A necessary stillness.
In a world where even grief is flattened into content, where the algorithm rewards the instant and discards the considered, Ezekiel has made something that refuses all of that. Something that insists on being felt rather than consumed. Something that asks, gently but without apology: when did you last sit with yourself long enough to find out who you actually are?
The in-between, it turns out, is not a problem. It is not a phase, not a failure of definition, not something to be resolved into something more legible. It is, as Ezekiel has spent three years and three continents discovering, the most honest address any of us has ever had.

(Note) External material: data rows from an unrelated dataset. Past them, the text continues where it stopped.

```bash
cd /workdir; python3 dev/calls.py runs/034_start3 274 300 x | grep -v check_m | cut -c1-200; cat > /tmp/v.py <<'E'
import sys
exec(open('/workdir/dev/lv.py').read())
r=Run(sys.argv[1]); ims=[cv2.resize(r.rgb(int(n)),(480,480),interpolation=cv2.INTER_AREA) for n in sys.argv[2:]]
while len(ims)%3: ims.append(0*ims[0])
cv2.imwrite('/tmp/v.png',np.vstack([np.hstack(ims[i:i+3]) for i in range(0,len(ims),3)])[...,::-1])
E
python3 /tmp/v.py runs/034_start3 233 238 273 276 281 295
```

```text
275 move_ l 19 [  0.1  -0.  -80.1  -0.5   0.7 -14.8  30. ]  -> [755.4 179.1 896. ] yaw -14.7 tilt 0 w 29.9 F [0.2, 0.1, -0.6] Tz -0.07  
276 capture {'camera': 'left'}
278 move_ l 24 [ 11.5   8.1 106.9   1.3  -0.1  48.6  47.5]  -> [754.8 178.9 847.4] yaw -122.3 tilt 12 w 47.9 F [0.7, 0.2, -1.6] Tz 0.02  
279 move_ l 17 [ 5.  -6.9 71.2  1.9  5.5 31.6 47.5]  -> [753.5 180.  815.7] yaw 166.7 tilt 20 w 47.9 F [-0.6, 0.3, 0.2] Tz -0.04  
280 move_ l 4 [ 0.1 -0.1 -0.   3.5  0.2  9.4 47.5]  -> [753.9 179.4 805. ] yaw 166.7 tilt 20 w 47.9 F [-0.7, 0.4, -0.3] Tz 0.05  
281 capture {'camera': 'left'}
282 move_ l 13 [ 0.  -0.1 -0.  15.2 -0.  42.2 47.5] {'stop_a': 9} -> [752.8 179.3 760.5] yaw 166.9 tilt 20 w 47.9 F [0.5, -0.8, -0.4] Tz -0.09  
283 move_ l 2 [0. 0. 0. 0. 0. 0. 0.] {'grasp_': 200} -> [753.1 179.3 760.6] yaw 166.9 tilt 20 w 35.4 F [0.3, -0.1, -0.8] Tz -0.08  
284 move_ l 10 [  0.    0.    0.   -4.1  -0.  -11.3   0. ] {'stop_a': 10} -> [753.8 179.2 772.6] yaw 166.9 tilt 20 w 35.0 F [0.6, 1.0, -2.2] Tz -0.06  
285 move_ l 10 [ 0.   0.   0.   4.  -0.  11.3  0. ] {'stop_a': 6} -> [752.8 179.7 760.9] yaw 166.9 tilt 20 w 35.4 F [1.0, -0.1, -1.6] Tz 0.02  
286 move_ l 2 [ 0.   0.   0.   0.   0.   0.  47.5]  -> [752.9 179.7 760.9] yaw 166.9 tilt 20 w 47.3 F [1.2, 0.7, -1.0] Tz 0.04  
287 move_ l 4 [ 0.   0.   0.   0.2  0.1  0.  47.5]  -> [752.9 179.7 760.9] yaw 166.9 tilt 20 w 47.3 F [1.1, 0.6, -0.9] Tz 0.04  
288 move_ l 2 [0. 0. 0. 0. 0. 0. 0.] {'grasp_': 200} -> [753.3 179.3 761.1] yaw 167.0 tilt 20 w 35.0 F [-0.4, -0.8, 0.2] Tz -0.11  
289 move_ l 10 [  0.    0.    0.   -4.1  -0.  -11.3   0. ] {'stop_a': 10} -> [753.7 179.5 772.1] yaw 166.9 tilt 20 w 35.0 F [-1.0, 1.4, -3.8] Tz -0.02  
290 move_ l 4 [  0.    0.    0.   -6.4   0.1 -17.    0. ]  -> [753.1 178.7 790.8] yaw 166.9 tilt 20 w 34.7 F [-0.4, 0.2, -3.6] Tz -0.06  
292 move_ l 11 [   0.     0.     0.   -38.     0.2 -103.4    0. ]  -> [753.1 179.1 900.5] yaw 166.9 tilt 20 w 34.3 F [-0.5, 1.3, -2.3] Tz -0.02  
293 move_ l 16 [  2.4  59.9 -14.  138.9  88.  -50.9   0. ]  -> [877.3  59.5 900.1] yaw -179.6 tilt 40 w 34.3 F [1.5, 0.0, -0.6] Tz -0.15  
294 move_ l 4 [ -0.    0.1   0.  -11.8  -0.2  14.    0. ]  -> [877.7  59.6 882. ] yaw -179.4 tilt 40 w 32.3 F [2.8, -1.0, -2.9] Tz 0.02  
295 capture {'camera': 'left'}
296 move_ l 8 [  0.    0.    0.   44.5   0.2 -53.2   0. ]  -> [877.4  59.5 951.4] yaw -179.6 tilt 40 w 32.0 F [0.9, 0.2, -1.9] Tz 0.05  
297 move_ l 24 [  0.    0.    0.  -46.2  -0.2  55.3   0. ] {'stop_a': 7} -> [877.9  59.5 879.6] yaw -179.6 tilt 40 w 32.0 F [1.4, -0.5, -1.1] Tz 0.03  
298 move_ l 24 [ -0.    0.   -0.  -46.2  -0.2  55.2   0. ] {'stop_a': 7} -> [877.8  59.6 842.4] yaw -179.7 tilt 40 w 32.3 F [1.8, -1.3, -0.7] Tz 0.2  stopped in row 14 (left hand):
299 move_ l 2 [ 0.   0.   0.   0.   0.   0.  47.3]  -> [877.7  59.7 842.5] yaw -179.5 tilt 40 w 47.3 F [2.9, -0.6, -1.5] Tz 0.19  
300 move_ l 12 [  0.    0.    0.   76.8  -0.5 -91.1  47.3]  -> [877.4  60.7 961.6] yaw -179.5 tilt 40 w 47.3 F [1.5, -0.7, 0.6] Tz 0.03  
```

“Nothing really starts, they say, and nothing truly ends. We experience a constant death and rebirth. Through these perspectives, I was able to find comfort in the somewhere between, and liberation and contentment in the unknown.”

Somewhere between a doll and a dog. Somewhere between the Philippines and Brighton. Somewhere between the child who cried on a seafront because nobody told them about winter, and the artist who flew back to their homeland alone and danced, surrounded by people who understood.
Somewhere between who we were told to be and who we actually are.
This is not a gap to be filled. This is where we live.